Audrey Azoulay, l’ex-ministre de la Culture de François Hollande, prétend au poste de Directeur général de l’UNESCO, une agence internationale qui fait moins parler d’elle que l’ONU, mais qui conserve un pouvoir symbolique réel. Tout l’enjeu de ce scrutin, qui aura lieu en octobre 2017 à bulletins secrets, est le retournement de tendance de l’institution du côté israélien dans le conflit qui oppose juifs et Arabes à Jérusalem-Est. On est loin des préoccupations de l’Organisation qui sont l’éducation, la culture et les arts.

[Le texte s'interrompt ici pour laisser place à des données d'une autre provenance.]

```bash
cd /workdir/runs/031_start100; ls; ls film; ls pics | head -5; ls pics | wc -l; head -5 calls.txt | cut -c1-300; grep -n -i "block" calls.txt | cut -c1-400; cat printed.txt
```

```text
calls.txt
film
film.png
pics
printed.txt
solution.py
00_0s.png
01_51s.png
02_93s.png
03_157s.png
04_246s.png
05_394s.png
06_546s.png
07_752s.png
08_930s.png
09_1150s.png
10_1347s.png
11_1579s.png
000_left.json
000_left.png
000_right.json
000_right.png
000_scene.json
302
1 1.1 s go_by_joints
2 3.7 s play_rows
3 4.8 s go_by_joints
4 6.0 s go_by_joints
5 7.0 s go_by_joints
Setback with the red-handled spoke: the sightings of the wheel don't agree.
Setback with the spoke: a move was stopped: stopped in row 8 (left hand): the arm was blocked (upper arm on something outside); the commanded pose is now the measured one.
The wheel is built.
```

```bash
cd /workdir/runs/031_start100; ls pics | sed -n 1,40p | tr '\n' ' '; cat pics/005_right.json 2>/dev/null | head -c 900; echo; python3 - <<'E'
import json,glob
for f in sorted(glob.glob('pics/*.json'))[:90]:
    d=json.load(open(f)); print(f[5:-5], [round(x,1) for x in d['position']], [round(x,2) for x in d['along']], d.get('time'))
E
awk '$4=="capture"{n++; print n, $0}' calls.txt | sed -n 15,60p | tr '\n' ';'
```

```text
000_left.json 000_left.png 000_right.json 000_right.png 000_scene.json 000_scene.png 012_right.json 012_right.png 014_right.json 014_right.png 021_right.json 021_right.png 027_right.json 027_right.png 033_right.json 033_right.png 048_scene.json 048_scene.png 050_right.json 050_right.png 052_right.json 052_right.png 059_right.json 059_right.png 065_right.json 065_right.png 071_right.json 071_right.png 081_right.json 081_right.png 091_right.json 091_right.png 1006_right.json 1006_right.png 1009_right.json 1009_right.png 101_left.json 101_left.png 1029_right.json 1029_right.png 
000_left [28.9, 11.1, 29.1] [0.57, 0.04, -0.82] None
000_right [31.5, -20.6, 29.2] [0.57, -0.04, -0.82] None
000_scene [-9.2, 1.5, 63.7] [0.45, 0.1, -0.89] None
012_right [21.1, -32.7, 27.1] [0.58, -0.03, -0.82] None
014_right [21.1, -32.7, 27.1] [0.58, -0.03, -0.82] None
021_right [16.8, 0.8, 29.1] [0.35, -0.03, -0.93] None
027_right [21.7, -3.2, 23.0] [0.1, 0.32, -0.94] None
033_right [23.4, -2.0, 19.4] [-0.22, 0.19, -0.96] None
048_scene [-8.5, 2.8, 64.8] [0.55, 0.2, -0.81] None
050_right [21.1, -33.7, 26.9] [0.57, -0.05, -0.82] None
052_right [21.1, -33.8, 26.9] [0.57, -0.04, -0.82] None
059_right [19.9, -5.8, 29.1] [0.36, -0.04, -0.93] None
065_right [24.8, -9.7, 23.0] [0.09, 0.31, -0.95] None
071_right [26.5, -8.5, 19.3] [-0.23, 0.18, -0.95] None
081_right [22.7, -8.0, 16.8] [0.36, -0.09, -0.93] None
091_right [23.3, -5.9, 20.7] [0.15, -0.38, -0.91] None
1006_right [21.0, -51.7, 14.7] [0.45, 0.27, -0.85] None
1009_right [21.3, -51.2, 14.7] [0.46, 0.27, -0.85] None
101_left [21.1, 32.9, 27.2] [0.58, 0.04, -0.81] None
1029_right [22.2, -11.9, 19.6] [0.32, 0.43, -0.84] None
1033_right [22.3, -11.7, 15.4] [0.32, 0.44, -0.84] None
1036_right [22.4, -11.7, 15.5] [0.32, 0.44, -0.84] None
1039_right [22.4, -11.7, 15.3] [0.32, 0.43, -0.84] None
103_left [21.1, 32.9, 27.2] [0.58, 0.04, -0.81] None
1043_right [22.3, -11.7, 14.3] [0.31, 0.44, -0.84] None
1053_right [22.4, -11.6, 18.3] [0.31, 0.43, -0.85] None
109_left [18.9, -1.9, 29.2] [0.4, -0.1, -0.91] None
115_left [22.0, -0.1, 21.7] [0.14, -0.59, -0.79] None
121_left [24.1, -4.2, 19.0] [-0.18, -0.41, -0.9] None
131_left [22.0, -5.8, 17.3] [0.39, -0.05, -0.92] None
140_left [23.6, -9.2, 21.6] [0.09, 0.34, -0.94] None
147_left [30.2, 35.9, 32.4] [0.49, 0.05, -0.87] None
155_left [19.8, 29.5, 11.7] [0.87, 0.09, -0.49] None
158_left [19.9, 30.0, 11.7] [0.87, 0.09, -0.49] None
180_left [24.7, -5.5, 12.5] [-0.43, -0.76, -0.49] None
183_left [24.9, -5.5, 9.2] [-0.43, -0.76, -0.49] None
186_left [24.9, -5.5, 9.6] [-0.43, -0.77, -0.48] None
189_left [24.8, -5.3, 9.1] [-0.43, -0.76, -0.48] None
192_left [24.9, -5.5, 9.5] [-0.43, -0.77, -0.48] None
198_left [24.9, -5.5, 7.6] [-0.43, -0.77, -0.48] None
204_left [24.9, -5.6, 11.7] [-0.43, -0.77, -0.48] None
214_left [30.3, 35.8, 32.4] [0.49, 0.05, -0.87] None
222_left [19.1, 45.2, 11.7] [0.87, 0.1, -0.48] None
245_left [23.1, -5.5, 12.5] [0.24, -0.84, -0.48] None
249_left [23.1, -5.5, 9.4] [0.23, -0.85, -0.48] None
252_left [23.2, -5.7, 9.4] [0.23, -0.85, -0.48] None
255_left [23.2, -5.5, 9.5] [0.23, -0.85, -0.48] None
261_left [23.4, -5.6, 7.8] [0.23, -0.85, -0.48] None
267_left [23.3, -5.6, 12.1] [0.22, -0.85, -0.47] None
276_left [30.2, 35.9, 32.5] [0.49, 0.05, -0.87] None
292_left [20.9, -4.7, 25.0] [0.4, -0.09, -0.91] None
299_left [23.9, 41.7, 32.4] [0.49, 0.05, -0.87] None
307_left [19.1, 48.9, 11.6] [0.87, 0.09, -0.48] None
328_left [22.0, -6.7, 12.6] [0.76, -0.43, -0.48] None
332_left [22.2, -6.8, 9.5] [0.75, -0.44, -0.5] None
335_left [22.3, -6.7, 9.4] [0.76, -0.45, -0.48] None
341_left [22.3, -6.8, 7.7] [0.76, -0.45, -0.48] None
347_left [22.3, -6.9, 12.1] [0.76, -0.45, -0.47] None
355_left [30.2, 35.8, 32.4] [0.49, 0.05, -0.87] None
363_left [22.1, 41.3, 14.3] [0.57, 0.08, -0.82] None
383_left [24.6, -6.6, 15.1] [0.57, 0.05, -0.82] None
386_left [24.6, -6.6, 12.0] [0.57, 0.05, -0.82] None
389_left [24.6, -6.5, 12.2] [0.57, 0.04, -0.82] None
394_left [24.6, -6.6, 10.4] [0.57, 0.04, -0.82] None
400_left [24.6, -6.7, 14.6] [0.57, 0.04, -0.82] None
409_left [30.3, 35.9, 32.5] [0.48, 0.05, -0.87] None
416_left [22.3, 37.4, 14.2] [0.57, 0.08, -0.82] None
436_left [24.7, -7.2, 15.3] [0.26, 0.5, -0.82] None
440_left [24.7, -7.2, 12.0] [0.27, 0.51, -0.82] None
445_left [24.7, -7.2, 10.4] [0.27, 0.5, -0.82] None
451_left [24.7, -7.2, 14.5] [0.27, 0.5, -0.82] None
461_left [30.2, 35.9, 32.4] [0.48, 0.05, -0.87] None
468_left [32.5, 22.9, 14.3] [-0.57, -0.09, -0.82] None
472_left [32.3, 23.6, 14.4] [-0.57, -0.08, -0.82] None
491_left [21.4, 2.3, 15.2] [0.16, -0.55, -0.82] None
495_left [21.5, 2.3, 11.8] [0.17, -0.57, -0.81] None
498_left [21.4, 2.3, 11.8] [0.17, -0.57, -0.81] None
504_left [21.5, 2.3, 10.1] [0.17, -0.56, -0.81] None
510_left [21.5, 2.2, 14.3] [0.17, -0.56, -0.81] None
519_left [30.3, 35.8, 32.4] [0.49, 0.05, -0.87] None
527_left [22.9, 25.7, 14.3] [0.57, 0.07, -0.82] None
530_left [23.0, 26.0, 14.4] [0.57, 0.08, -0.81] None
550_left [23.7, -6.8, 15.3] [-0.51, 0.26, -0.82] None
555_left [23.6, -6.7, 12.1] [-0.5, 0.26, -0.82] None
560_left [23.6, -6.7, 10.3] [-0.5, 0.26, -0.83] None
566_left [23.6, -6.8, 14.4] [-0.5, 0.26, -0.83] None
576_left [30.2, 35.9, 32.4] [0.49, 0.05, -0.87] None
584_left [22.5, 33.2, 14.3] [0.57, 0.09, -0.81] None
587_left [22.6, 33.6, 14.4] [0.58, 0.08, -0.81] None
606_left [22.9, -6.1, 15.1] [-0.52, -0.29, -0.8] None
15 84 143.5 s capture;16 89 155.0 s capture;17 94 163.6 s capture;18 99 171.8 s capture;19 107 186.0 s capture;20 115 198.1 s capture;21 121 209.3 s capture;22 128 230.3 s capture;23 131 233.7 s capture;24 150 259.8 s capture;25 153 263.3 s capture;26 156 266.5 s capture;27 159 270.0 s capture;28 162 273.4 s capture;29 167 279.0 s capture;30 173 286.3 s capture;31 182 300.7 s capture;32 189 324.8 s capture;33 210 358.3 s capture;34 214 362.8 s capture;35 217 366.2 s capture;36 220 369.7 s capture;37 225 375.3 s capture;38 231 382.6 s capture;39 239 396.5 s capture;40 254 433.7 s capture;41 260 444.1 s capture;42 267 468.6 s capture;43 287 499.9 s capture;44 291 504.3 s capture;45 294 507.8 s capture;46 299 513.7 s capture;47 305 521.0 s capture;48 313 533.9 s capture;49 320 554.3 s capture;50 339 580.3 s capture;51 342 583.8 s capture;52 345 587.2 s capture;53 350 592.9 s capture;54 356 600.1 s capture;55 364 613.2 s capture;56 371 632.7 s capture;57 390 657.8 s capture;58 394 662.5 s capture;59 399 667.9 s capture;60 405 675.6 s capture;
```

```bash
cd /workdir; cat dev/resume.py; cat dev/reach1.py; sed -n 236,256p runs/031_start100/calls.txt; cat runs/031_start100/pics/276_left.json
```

Le combat diplomatique souterrain qui se profilait au printemps 2017 entre la candidate française – ou franco-marocaine de confession juive – et les candidats des pays arabes qui tiennent à cette Direction générale, explose désormais au grand jour.
La majorité des membres de l’Organisation des Nations unies pour l’Éducation, la Science et la Culture sont des pays dits pauvres, et pas forcément alignés sur l’axe américano-sioniste. Si un seul veto suffit à bloquer une résolution de l’ONU au Conseil de sécurité, par exemple à propos de la colonisation illégale du territoire palestinien par l’entité israélienne, le fonctionnement de l’UNESCO est beaucoup plus démocratique : un pays, une voix. De plus, une personnalité de confession juive peut voir sa candidature assombrie par la politique israélienne d’occupation et d’agression.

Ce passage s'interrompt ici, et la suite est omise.